正在大越國磨刀霍霍,準備在北邊主動進攻宋軍的時候,京城開封皇城,皇帝趙桓接到了來自交趾的軍情奏報。
洪路城有驚無險,宋軍搶先一步掘開了即將漫堤的紅河,水淹昇龍府,化解了危機,昇龍府已經變成一片汪洋。
由于決堤之后,在整個洪水期間這個時代的人是不可能將這么寬的河堤缺口重新堵上的,只能等冬季枯水再重新修筑河堤了。
所以整個這一年的夏天,大越國都不可能再利用紅河的水來對宋軍形成任何威脅了。
趙桓大喜過望,興沖沖的來到了儷天的寢宮,二話不說便給了她一個深吻,然后把她抱上了床。
一番云雨之后,趙桓才激動的告訴儷天,說正是因為她提供的消息,趙桓才發現了宋軍在大越國面臨的危機,幸好來得及,及時化解了洪水攻城的危險,所以儷天立了頭功。
儷天根本沒有想到會是這樣,她不過是隨口說起幼年的往事,當真是無心插柳,沒想到卻幫著皇帝拯救了大宋軍隊,也很高興。
經過這一次,趙桓當真被嚇得一身冷汗。
假如不是及早發現了大越國的洪水攻城的企圖,只怕二萬宋軍就危險。
他一直在心里嘀咕,這次的危機會不會是自己在大越用兵帶來的蝴蝶效應呢?
好在這個危機預先被自己察覺了,以后還得打起十二分精神,隨時分析大越國出現的任何異樣的舉動。
畢竟這是一場歷史上所沒有的戰爭,他根本沒辦法把控歷史進程,所以一切靠實力,也靠運氣。
儷天聽了皇帝趙桓述說了事情經過,從皇帝臉上看到了慶幸和后怕,她便知道這件事肯定讓皇帝很生氣,因為交趾居然玩陰的,想用洪水淹死大宋的二萬將士。
于是她馬上跪在了趙桓的面前,還掀起了裙子,并把雙手背在背后,側著臉望著趙桓。
趙桓笑道:“你這是做什么?”
儷天一副很害怕的樣子道:
“交趾郡王企圖對大宋玩陰的,那陛下就玩他的娘子,我曾經是李陽煥的娘子,你就在我身上出氣吧,干死我這個交趾郡王的娘子。
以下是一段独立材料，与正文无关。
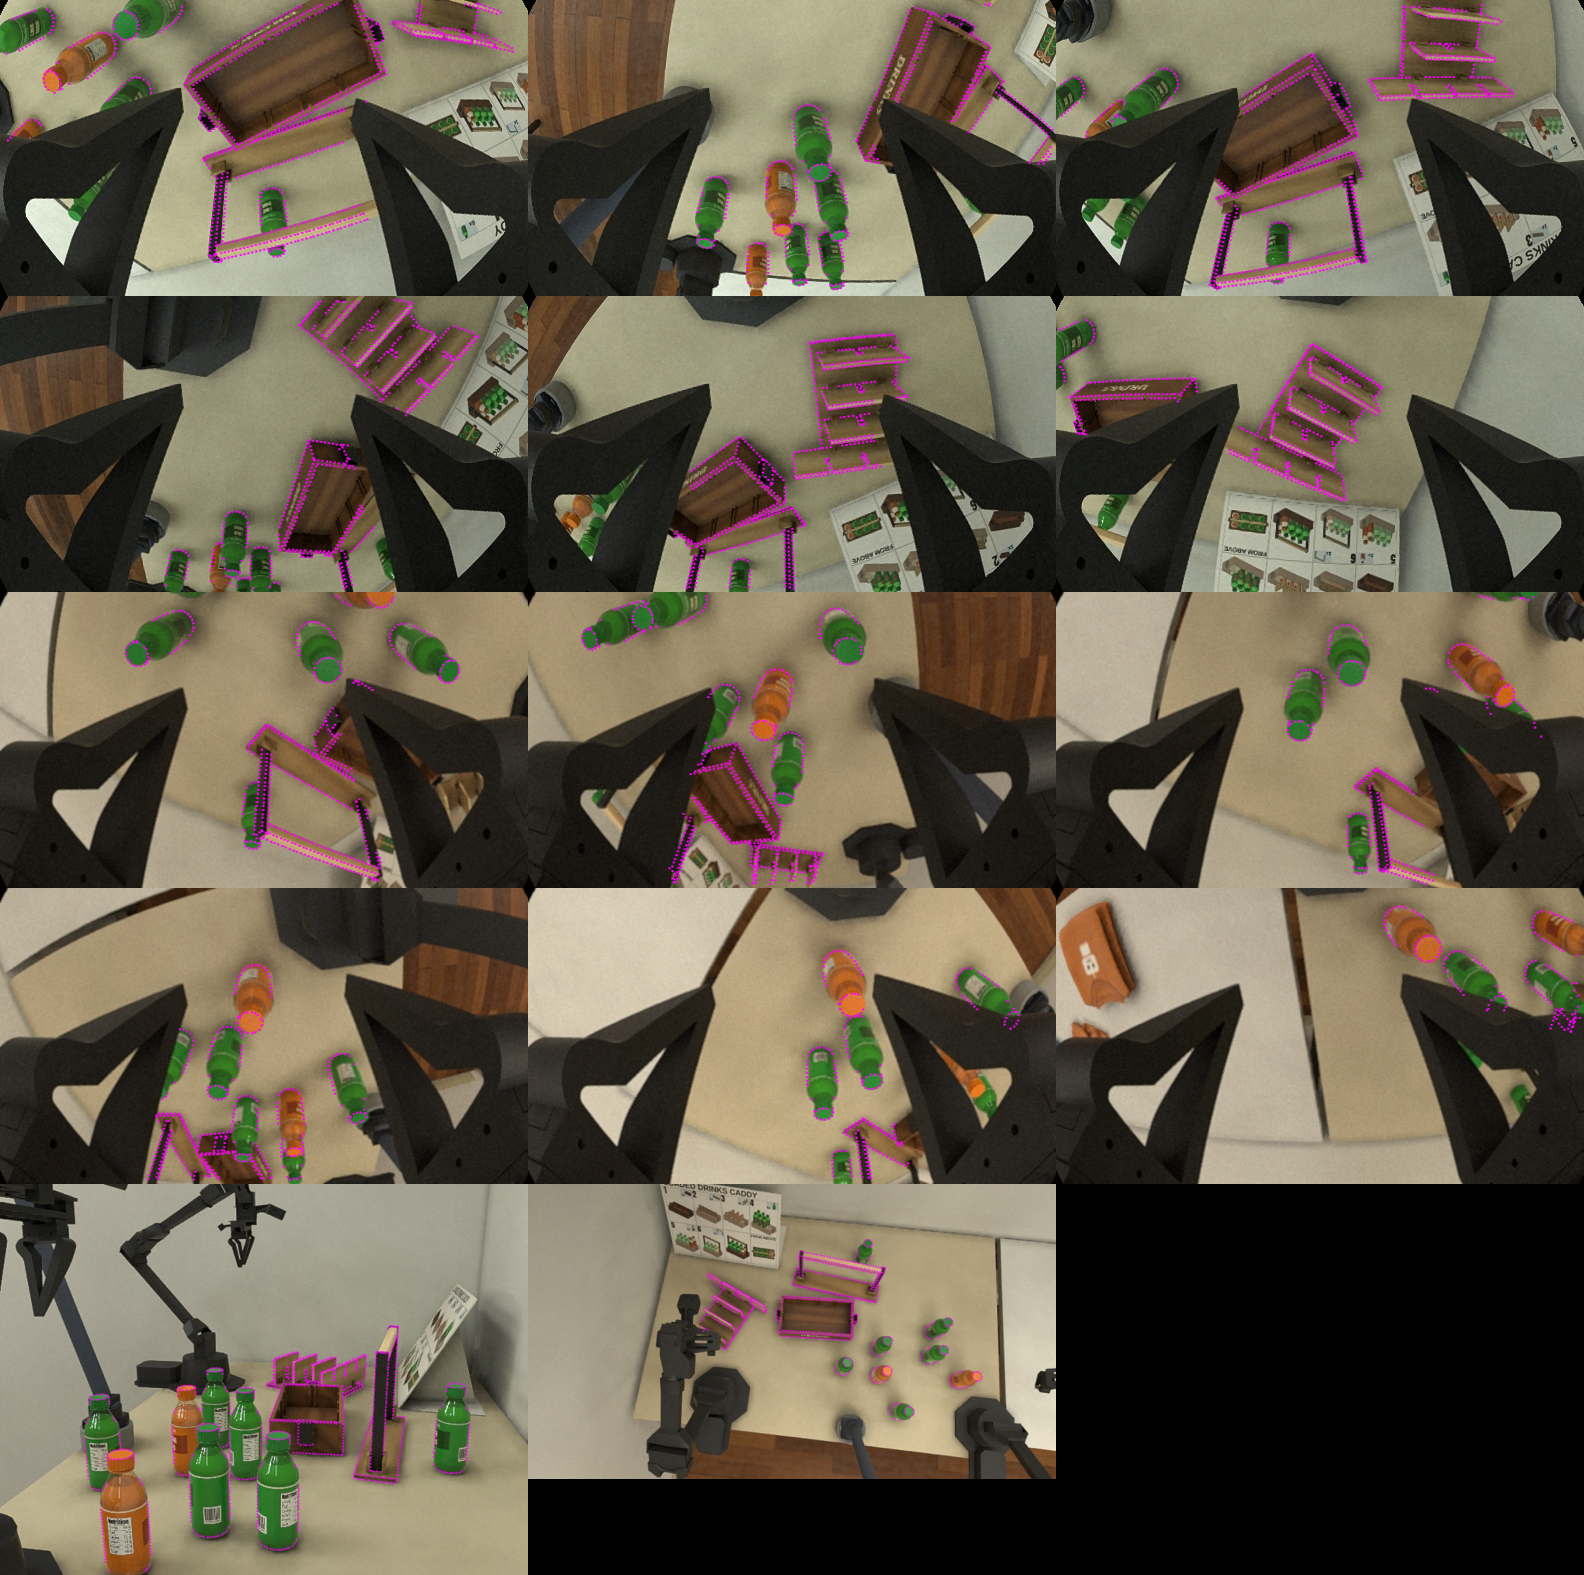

”
趙桓不禁笑了,狠狠在她雪白的翹臀上打了一巴掌,正想笑罵兩句,可突然被儷天這話給勾起興頭來了。
他一把將儷天扯了起來,說道:“是要報復,不過不是在你身上,因為你嚴格的說算不得那李陽煥的妻子了,你新婚也把他打出去了。要干就得干他真正的女人,那才叫報復。
對了,上次留下來的那些女人中,那個叫什么感圣的,是不是李陽煥的寵妃呀?看她長得那騷樣,肯定很擅長勾搭男人。”
“她是李陽煥的最寵愛的寵妃,幾乎天天都跟她膩在一起,別的嬪妃幾乎都沒碰過,就纏著這女人,而且……”
說到這儷天又不說了,似乎有些猶豫要不要把后面的話說出來。
趙桓馬上說道:“有什么話你盡管說。”
“其實陛下不該留下這感圣的,之前我之所以跟陛下說,讓陛下留下我之后,其他女人就可以不用留下了,并不是我想獨占陛下的恩寵,而是因為這些女人對大宋都不好。
在交趾的時候,皇宮里我可沒少聽他們咒罵大宋,還給李陽煥出各種主意,尤其是這感圣。